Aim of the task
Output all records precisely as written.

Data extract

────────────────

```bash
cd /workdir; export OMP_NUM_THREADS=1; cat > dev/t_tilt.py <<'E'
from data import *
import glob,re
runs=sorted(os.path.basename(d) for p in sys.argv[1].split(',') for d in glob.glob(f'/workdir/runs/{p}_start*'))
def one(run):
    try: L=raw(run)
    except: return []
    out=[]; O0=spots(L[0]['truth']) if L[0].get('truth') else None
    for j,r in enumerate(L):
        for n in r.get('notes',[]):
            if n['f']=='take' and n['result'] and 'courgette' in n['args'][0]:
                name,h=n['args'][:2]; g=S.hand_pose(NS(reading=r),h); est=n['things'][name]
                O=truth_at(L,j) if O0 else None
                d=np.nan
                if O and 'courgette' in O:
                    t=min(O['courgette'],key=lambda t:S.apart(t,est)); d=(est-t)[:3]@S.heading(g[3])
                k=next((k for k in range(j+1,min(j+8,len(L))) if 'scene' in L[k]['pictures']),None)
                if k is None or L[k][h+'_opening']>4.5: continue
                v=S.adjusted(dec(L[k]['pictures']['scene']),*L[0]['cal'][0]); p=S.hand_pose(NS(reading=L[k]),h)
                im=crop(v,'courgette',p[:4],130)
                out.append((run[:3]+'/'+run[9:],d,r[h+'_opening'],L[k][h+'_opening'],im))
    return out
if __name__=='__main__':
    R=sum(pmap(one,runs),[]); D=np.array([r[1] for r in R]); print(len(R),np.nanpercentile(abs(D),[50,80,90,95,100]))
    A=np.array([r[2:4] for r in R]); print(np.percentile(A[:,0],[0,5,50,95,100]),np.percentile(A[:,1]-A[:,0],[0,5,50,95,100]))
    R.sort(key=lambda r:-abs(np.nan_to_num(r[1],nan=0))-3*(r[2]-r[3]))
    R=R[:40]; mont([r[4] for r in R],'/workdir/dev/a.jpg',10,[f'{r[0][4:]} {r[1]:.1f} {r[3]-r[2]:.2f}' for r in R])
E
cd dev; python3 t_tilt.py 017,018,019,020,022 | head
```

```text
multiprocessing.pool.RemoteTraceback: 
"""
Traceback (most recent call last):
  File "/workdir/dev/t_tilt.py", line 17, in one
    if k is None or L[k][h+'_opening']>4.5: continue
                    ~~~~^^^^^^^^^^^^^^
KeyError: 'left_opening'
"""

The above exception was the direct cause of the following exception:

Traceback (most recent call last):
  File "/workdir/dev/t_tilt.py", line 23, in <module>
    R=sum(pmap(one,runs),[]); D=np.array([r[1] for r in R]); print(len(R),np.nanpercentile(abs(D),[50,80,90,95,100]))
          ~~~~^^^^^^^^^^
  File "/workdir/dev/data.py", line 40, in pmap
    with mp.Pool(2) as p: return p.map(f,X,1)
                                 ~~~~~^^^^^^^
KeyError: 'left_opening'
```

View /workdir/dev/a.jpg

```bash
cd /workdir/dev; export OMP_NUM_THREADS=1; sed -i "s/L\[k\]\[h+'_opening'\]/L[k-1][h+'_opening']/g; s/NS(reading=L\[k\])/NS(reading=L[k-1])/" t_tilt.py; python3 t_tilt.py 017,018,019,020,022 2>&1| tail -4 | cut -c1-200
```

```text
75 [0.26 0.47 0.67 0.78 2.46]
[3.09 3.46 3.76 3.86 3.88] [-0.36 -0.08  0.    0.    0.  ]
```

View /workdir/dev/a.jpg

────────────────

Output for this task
```bash
cd /workdir; export OMP_NUM_THREADS=1; cat > dev/t_tilt.py <<'E'
from data import *
import glob,re
runs=sorted(os.path.basename(d) for p in sys.argv[1].split(',') for d in glob.glob(f'/workdir/runs/{p}_start*'))
def one(run):
    try: L=raw(run)
    except: return []
    out=[]; O0=spots(L[0]['truth']) if L[0].get('truth') else None
    for j,r in enumerate(L):
        for n in r.get('notes',[]):
            if n['f']=='take' and n['result'] and 'courgette' in n['args'][0]:
                name,h=n['args'][:2]; g=S.hand_pose(NS(reading=r),h); est=n['things'][name]
                O=truth_at(L,j) if O0 else None
                d=np.nan
                if O and 'courgette' in O:
                    t=min(O['courgette'],key=lambda t:S.apart(t,est)); d=(est-t)[:3]@S.heading(g[3])
                k=next((k for k in range(j+1,min(j+8,len(L))) if 'scene' in L[k]['pictures']),None)
                if k is None or L[k][h+'_opening']>4.5: continue
                v=S.adjusted(dec(L[k]['pictures']['scene']),*L[0]['cal'][0]); p=S.hand_pose(NS(reading=L[k]),h)
                im=crop(v,'courgette',p[:4],130)
                out.append((run[:3]+'/'+run[9:],d,r[h+'_opening'],L[k][h+'_opening'],im))
    return out
if __name__=='__main__':
    R=sum(pmap(one,runs),[]); D=np.array([r[1] for r in R]); print(len(R),np.nanpercentile(abs(D),[50,80,90,95,100]))
    A=np.array([r[2:4] for r in R]); print(np.percentile(A[:,0],[0,5,50,95,100]),np.percentile(A[:,1]-A[:,0],[0,5,50,95,100]))
    R.sort(key=lambda r:-abs(np.nan_to_num(r[1],nan=0))-3*(r[2]-r[3]))
    R=R[:40]; mont([r[4] for r in R],'/workdir/dev/a.jpg',10,[f'{r[0][4:]} {r[1]:.1f} {r[3]-r[2]:.2f}' for r in R])
E
cd dev; python3 t_tilt.py 017,018,019,020,022 | head
```

```text
multiprocessing.pool.RemoteTraceback: 
"""
Traceback (most recent call last):
  File "/workdir/dev/t_tilt.py", line 17, in one
    if k is None or L[k][h+'_opening']>4.5: continue
                    ~~~~^^^^^^^^^^^^^^
KeyError: 'left_opening'
"""

The above exception was the direct cause of the following exception:

Traceback (most recent call last):
  File "/workdir/dev/t_tilt.py", line 23, in <module>
    R=sum(pmap(one,runs),[]); D=np.array([r[1] for r in R]); print(len(R),np.nanpercentile(abs(D),[50,80,90,95,100]))
          ~~~~^^^^^^^^^^
  File "/workdir/dev/data.py", line 40, in pmap
    with mp.Pool(2) as p: return p.map(f,X,1)
                                 ~~~~~^^^^^^^
KeyError: 'left_opening'
```

View /workdir/dev/a.jpg

```bash
cd /workdir/dev; export OMP_NUM_THREADS=1; sed -i "s/L\[k\]\[h+'_opening'\]/L[k-1][h+'_opening']/g; s/NS(reading=L\[k\])/NS(reading=L[k-1])/" t_tilt.py; python3 t_tilt.py 017,018,019,020,022 2>&1| tail -4 | cut -c1-200
```

```text
75 [0.26 0.47 0.67 0.78 2.46]
[3.09 3.46 3.76 3.86 3.88] [-0.36 -0.08  0.    0.    0.  ]
```

View /workdir/dev/a.jpg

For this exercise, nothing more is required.